August 26, 2010
Fight
I’m so frusterated.
I want to scream, cry, yell, run until my lungs feel like their about to burst. I want to punch something. I want to be alone, I want my old life back. Happy? I said it. I’ve been thinking about it, wrestling with those thoughts, fighting these feelings but really?
This whole week has shown me that I’m not built for the real world yet. I’m just not. I can’t deal with stress, I’m overwhelmed. I’m tired, I’m sleepy. I’m hurting.
Bad news just keeps coming. My mom will be in the hospital longer then expected. Something is wrong with her bladder now. First it was her heart, then her blood, now her bladder. I don’t know what they will fix first. I’ll admit that I’m scared right now.
Back to my old life. I want my old life back. I’m tired of trying to keep up with being happy. It’s much easier to be sad and depressed. I’m not built for all this. I can’t deal with this stress. I was coping fine with finding a place to live. But my life for the past week has been Hospital -> nap in the hospital lobby during rest period -> hospital -> home -> restless sleep. I haven’t been eating. I have so much more to worry about like moving, and paying bills.

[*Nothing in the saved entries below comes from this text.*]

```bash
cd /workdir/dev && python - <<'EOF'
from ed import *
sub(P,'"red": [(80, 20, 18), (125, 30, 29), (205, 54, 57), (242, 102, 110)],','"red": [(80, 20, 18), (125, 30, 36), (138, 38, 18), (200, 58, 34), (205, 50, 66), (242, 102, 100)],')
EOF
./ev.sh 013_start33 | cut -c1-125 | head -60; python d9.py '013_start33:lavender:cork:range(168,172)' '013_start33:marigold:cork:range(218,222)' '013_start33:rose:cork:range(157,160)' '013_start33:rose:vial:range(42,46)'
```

On the plus side I did find an apartment today. I don’t like it, but its livable. Laurel was really worried with my moving back in with my mom as she thought I would be taking a step in the wrong direction. At this point, I don’t care. I got harped at because I didn’t want to move home. My nan managed to upset my mom again. Her heartrate was in the 90′s when that happend, nurse had to tell her to calm down.. I’m rambling, I’m sorry.
I tried to find a place to stay tonight because I couldnt bare staying in that house alone again. I was so close to that bottle of pills tonight. I was really fighting it til it got the point that I thought I should check into the hospital because my mental health is fragil right now and if I didn’t get out of there, I’m sure the pills would have won.
I’m staying with Jane for the night. Shes taking care of me and I’m truely thankful for that.
I’ll force food down and try to get some sleep, because I’m sure it will be a harder battle to fight tomorrow.